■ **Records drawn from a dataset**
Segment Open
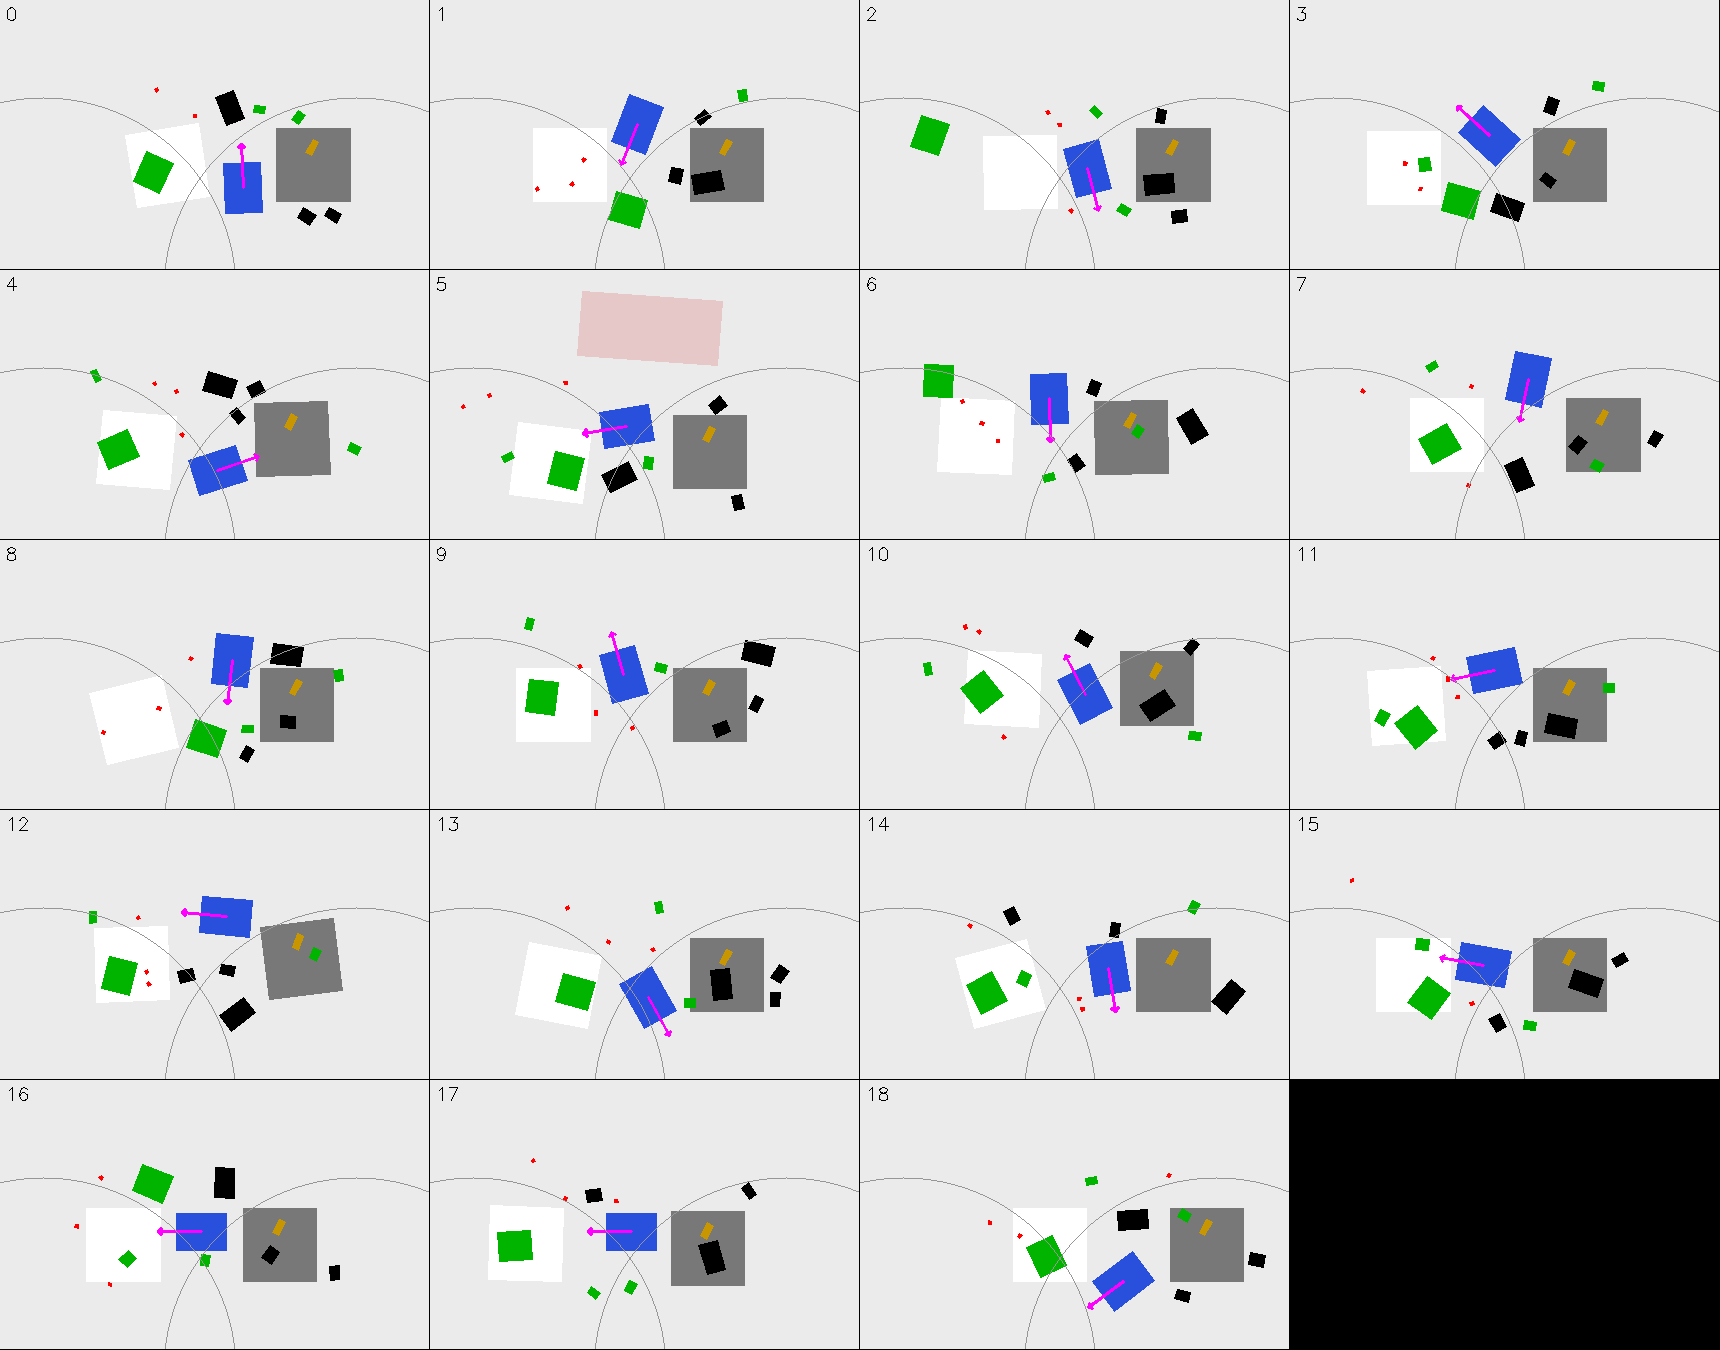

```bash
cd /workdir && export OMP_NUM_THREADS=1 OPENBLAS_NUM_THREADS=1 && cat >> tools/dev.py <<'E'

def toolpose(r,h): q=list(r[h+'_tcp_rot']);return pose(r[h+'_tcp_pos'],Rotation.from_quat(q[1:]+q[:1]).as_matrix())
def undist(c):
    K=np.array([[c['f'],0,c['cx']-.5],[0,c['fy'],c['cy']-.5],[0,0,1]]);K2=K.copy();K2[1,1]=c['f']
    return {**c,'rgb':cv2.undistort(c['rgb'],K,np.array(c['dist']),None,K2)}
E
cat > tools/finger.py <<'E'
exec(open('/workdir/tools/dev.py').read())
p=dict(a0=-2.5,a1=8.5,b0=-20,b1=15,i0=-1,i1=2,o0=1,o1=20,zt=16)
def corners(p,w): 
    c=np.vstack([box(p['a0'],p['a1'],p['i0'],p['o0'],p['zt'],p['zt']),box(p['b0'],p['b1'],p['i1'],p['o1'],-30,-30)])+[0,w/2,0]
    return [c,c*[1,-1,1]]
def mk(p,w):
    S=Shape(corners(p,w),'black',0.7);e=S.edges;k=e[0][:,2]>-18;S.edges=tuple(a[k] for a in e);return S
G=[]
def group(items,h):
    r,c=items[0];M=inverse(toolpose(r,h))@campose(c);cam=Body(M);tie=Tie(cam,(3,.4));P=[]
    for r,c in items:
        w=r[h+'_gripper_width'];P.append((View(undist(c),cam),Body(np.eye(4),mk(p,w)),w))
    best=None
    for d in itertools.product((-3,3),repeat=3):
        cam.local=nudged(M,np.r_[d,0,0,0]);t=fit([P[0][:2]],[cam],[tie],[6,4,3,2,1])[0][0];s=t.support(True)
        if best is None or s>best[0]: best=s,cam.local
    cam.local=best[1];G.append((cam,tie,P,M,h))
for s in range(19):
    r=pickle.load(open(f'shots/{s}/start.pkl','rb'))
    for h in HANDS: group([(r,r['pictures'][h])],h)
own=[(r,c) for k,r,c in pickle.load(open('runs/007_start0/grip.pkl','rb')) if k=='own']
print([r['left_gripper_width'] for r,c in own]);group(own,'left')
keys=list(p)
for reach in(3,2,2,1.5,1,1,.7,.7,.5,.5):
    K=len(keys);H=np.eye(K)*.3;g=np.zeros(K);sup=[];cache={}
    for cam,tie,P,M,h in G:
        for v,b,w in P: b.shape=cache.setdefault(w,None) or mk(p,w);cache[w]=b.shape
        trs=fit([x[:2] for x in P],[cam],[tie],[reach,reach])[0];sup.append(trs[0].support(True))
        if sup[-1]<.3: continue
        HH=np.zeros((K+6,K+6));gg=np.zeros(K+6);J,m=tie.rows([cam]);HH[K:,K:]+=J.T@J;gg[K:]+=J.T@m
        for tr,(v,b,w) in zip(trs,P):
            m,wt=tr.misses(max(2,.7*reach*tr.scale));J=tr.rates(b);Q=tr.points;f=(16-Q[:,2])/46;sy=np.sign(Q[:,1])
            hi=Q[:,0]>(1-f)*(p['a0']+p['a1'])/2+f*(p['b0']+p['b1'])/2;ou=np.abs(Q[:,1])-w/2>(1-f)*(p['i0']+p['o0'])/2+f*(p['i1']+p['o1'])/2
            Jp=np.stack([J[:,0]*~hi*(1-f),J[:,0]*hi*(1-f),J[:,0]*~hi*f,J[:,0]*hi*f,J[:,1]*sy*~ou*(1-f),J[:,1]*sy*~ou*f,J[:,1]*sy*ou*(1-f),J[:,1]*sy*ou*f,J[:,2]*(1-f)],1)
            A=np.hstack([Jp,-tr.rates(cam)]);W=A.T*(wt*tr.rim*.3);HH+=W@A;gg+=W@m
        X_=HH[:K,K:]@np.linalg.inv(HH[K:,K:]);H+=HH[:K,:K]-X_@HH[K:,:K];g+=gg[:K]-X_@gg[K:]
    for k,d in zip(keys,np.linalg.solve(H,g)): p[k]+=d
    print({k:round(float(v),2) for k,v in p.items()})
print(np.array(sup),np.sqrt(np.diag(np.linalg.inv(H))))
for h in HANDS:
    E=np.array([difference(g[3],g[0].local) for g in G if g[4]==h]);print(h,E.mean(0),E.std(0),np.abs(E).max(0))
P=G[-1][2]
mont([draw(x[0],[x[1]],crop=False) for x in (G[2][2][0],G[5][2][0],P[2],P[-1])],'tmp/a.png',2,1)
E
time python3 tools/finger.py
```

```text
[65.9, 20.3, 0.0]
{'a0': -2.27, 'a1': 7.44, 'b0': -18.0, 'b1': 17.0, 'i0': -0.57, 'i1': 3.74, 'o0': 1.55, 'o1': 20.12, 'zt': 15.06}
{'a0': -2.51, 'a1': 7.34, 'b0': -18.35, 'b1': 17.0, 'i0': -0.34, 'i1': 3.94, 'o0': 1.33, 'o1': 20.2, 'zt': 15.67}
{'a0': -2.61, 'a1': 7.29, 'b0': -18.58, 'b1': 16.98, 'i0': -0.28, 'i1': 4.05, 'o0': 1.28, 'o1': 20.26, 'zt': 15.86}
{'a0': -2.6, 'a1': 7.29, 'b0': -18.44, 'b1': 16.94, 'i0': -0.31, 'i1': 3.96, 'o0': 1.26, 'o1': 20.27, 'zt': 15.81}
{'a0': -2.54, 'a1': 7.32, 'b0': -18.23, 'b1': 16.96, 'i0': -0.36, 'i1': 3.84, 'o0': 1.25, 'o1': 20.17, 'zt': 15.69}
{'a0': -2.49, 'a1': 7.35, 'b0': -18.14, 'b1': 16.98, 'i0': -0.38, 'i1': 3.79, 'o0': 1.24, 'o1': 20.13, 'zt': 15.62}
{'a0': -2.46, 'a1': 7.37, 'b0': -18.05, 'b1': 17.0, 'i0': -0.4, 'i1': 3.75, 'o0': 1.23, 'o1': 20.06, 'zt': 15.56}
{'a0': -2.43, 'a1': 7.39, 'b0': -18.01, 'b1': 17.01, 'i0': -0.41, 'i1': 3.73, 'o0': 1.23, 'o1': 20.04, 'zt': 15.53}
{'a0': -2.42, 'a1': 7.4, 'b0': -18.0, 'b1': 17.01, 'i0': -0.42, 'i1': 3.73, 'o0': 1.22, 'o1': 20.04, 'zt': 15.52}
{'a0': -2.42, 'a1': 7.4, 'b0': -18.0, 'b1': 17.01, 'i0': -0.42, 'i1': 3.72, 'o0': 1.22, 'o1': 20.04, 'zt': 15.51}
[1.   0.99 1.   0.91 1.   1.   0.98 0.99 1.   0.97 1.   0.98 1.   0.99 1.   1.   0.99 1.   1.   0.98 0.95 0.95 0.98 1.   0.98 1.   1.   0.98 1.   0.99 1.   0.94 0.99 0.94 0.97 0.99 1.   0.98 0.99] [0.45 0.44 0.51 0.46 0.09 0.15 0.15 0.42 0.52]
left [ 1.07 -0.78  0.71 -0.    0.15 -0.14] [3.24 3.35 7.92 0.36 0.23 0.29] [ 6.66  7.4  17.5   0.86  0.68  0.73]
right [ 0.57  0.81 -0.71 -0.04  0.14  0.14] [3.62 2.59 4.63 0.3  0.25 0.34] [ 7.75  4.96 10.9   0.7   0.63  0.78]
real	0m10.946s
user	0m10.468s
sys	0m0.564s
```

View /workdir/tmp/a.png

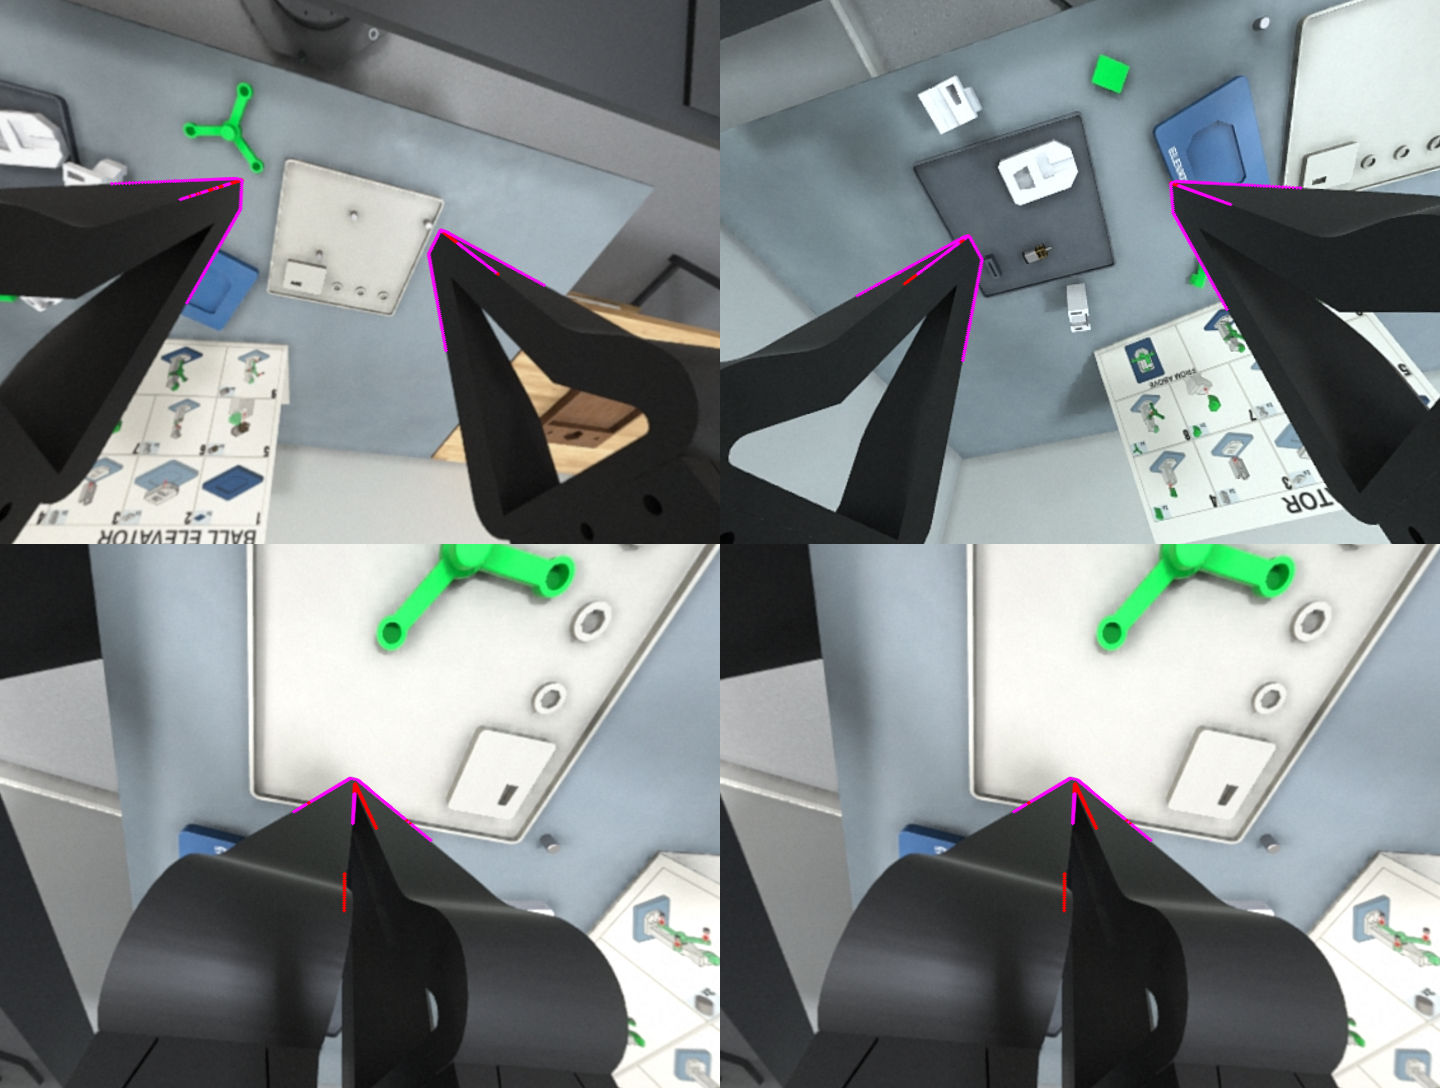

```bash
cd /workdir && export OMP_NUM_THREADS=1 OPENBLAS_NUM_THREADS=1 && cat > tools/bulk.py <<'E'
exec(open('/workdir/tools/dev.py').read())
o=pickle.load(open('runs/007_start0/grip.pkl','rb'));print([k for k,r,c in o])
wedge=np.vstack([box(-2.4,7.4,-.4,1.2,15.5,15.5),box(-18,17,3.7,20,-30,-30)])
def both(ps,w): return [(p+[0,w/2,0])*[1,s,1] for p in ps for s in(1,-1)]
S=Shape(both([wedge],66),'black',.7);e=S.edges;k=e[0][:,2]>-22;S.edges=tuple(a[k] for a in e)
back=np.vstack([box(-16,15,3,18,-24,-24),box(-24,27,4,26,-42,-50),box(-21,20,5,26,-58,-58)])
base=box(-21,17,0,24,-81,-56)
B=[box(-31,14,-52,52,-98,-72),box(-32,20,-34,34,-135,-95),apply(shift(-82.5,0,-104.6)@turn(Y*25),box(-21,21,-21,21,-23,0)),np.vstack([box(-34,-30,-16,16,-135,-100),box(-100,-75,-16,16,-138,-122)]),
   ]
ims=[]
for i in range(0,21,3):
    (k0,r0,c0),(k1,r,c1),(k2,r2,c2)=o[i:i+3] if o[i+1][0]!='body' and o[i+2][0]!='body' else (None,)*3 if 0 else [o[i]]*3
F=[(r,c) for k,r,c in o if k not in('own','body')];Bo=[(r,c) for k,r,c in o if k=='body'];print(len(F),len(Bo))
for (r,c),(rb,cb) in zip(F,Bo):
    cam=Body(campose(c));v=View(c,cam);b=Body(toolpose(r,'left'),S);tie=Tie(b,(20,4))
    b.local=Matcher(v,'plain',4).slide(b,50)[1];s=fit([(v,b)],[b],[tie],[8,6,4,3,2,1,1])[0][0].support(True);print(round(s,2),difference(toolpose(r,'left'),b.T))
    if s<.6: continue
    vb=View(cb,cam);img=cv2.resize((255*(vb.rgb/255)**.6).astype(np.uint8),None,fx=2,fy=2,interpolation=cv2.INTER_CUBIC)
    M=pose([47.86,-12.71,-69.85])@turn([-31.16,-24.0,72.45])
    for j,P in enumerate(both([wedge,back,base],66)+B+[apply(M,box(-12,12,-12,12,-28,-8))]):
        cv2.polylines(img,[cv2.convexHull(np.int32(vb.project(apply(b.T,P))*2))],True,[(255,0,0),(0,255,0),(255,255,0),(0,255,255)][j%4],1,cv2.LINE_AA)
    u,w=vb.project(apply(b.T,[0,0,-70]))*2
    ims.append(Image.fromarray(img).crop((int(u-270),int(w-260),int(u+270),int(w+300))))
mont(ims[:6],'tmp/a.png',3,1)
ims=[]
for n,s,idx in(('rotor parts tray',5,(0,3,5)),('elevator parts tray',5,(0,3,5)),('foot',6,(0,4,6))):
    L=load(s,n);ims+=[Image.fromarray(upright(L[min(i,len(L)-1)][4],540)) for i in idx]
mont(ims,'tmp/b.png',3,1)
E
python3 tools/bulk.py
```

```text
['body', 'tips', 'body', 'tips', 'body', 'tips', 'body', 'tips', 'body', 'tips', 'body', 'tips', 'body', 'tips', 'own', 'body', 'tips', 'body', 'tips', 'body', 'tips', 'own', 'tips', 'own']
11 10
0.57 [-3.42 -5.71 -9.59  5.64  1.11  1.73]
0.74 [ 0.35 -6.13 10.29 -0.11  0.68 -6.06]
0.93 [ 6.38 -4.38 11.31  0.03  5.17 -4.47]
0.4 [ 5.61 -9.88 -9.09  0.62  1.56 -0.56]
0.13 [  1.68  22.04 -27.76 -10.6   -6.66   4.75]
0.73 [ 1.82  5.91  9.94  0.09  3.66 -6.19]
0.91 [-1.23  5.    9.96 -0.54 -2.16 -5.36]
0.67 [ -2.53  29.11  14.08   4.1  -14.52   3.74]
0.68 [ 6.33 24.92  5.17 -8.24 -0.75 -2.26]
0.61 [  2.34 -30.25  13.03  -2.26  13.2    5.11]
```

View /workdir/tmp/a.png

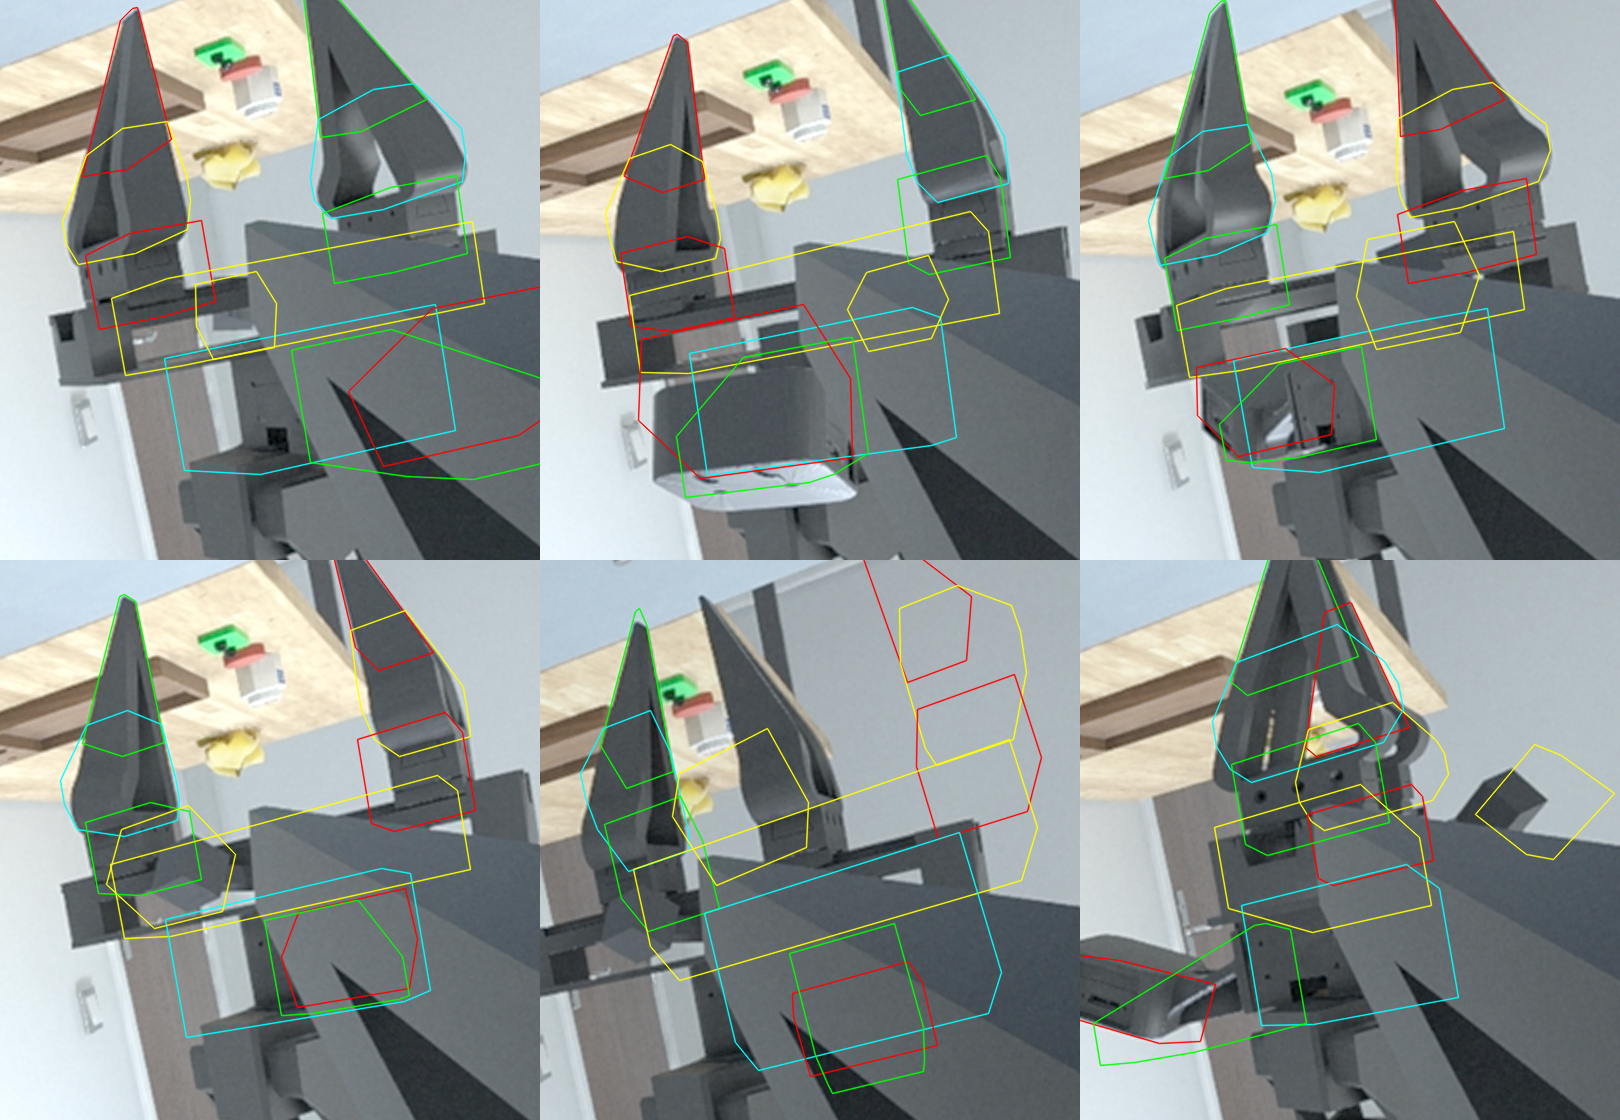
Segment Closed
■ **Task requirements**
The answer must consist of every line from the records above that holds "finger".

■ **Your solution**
cat > tools/finger.py <<'E'
time python3 tools/finger.py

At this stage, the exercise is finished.